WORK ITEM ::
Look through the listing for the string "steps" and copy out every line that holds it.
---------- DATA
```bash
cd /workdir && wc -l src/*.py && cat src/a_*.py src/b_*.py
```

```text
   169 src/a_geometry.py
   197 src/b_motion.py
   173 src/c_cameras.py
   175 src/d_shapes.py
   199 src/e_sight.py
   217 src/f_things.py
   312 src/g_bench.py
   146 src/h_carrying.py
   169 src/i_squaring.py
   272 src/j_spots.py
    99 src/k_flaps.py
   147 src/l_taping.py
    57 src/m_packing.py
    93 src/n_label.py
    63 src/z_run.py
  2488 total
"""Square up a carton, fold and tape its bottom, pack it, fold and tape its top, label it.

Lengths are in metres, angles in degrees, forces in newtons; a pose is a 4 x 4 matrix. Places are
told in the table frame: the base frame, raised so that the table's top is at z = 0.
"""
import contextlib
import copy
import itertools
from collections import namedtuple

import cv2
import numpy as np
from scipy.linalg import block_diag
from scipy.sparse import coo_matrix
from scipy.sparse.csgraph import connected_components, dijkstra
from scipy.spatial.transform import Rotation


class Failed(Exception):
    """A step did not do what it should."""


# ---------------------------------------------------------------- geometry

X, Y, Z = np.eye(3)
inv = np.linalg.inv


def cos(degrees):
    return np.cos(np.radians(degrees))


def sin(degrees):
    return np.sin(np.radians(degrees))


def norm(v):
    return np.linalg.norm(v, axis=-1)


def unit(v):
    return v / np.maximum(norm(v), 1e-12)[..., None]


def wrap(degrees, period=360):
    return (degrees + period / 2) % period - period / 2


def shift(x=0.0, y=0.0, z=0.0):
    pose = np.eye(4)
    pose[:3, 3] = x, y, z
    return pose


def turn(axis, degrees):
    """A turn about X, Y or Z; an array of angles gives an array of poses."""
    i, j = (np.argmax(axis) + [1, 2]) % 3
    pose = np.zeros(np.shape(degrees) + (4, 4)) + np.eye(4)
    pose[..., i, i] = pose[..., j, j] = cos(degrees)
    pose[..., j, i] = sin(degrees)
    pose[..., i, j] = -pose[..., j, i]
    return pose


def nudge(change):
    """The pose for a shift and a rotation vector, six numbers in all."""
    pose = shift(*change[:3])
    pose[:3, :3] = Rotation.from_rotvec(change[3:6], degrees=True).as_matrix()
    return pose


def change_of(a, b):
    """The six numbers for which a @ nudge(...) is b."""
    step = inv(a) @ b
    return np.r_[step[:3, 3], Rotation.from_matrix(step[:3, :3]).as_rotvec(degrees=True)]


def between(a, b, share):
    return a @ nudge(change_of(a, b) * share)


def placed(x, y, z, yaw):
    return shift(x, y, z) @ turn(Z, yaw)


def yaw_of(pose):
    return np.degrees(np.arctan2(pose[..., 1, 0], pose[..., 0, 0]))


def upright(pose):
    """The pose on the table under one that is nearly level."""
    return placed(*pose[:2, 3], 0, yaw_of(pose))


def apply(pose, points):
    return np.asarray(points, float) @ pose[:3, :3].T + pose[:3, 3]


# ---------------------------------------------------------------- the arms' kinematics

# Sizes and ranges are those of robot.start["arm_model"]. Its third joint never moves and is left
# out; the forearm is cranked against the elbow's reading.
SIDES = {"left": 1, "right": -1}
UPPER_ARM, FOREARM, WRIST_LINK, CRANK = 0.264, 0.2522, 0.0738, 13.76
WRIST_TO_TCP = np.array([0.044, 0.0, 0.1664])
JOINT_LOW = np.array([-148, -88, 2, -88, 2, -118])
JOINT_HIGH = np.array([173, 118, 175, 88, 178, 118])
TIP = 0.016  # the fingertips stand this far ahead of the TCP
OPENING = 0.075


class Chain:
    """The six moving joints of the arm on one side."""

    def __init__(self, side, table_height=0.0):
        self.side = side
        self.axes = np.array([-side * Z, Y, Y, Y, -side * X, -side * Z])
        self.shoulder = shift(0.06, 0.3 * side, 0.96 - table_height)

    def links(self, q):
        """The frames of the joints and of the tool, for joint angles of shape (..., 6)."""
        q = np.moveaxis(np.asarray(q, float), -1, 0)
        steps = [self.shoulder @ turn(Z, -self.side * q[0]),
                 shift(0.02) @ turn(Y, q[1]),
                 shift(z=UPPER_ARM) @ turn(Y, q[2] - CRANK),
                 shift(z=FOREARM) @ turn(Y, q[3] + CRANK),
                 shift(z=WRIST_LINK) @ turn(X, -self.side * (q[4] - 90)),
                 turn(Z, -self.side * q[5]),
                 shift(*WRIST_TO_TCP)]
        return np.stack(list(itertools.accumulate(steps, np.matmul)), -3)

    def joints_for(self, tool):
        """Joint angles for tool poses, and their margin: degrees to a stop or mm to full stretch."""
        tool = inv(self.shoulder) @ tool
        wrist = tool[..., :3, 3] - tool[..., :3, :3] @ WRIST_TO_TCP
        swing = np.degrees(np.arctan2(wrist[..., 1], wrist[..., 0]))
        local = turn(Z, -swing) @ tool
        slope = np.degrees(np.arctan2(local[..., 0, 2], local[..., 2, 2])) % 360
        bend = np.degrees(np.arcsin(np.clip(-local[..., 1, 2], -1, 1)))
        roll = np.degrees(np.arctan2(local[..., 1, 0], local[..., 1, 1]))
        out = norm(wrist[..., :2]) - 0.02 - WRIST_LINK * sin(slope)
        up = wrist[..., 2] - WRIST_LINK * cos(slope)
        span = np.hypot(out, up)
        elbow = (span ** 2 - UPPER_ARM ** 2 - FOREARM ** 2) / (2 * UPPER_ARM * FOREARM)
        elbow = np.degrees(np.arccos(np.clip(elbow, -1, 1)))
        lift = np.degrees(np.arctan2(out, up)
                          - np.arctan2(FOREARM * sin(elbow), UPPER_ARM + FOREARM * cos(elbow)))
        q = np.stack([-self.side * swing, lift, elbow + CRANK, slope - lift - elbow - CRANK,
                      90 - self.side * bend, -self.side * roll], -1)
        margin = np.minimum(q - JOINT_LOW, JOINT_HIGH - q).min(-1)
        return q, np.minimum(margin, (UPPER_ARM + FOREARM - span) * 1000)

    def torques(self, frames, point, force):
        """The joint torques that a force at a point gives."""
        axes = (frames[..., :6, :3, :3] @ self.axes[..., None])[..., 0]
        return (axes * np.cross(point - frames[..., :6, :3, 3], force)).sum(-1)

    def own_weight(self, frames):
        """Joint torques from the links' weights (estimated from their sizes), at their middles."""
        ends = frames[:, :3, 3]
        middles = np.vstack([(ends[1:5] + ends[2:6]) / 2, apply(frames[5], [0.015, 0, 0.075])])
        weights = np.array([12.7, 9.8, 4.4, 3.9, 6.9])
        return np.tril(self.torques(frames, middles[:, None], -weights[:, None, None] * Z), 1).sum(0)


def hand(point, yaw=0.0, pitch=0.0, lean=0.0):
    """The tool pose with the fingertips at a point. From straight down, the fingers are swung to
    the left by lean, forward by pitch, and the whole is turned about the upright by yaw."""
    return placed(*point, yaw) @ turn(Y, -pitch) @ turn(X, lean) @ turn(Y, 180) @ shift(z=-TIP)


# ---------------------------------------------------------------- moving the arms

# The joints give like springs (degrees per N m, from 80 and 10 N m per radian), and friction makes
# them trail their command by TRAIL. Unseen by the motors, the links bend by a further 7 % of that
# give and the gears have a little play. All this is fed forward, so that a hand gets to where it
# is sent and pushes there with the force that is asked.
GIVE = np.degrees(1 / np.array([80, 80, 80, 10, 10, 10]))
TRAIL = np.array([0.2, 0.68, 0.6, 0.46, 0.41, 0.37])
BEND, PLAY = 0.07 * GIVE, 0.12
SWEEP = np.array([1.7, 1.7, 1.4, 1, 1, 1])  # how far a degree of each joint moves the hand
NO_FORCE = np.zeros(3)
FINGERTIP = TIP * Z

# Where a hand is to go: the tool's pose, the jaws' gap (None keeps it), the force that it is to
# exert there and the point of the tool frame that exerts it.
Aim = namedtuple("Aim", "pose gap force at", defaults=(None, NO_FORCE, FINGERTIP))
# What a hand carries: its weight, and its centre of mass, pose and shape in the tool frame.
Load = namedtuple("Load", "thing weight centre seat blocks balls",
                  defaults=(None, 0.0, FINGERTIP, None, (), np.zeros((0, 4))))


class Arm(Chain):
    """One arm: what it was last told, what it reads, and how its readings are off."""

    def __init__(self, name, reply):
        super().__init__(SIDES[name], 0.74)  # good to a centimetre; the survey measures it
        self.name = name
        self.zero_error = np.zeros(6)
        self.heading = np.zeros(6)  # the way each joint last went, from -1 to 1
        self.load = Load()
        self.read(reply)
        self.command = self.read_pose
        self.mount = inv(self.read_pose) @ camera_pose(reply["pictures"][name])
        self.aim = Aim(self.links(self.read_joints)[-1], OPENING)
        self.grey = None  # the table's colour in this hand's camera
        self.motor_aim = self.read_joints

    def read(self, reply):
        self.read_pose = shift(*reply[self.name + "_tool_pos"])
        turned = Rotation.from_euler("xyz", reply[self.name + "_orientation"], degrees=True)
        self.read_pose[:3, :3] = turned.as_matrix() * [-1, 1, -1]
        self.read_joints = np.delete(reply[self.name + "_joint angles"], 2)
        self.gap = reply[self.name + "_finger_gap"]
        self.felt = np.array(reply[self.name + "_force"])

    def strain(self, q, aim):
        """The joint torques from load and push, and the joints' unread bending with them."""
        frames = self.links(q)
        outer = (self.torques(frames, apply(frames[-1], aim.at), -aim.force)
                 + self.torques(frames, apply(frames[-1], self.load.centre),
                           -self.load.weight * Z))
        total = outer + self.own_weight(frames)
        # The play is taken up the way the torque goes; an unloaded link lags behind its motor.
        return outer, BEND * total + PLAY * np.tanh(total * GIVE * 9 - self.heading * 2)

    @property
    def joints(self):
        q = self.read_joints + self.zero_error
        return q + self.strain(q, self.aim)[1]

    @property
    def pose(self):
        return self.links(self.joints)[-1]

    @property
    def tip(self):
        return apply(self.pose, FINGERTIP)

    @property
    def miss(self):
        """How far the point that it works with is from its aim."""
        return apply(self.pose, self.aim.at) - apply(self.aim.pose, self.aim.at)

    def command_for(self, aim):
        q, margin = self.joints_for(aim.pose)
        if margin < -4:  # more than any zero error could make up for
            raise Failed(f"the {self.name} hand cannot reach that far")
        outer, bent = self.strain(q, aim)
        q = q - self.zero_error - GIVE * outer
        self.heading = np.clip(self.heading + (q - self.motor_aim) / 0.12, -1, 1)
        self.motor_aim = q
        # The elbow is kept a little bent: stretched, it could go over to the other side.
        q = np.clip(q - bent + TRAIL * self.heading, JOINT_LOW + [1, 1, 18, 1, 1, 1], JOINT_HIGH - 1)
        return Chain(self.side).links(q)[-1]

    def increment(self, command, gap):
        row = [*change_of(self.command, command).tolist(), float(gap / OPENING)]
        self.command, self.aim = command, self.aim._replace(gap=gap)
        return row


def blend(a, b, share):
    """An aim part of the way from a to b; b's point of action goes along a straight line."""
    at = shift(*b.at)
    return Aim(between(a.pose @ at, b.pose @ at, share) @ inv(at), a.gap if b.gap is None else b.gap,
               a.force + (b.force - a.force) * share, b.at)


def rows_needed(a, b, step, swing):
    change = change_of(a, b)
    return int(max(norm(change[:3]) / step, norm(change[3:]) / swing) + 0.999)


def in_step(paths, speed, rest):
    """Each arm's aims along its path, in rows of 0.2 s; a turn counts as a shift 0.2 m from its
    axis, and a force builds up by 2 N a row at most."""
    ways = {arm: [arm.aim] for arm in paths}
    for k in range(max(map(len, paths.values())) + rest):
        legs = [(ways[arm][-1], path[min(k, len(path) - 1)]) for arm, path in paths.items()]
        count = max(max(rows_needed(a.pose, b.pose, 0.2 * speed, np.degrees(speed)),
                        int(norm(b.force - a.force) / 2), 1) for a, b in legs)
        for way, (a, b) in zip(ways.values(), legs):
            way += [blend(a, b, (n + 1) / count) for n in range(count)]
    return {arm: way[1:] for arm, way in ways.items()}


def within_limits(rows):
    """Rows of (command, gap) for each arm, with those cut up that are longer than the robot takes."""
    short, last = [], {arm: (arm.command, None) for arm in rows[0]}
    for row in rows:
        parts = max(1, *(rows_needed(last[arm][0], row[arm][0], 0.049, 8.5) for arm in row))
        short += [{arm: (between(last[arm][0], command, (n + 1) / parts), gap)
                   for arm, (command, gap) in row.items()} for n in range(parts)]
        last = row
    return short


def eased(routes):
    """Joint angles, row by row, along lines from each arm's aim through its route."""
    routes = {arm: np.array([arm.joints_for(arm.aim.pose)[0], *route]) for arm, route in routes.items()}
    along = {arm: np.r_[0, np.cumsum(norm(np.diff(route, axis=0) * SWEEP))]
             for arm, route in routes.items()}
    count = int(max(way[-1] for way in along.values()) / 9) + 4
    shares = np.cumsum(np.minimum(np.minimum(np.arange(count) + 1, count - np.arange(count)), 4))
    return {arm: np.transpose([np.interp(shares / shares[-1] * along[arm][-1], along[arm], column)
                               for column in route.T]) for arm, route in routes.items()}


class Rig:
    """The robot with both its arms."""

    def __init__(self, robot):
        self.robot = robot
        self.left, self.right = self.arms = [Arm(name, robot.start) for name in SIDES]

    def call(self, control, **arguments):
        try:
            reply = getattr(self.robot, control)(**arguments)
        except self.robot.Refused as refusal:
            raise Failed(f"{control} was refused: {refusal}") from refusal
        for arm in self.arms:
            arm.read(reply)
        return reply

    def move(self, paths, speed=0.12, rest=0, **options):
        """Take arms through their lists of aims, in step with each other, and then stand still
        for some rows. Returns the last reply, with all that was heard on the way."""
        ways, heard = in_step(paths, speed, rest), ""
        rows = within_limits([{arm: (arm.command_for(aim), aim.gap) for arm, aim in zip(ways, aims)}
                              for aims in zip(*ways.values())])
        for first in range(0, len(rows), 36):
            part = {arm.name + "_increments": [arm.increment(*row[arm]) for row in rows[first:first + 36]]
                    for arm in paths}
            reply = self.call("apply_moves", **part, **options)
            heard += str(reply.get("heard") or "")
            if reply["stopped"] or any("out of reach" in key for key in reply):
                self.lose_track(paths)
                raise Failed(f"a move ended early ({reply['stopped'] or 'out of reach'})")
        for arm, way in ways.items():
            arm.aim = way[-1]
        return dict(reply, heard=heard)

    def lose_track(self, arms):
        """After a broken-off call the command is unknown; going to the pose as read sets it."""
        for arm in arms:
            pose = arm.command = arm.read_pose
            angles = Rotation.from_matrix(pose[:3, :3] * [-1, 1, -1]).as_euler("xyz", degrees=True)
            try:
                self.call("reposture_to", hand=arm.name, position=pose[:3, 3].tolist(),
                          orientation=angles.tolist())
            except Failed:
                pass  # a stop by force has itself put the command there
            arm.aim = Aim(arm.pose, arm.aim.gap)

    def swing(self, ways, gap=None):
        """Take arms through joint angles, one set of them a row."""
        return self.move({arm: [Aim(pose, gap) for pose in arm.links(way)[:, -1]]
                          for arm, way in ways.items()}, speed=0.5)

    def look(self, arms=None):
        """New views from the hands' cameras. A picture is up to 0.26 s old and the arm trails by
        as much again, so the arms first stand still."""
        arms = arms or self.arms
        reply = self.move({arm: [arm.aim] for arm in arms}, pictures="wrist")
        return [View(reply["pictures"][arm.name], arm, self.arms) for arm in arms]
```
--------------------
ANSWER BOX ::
        steps = [self.shoulder @ turn(Z, -self.side * q[0]),
        return np.stack(list(itertools.accumulate(steps, np.matmul)), -3)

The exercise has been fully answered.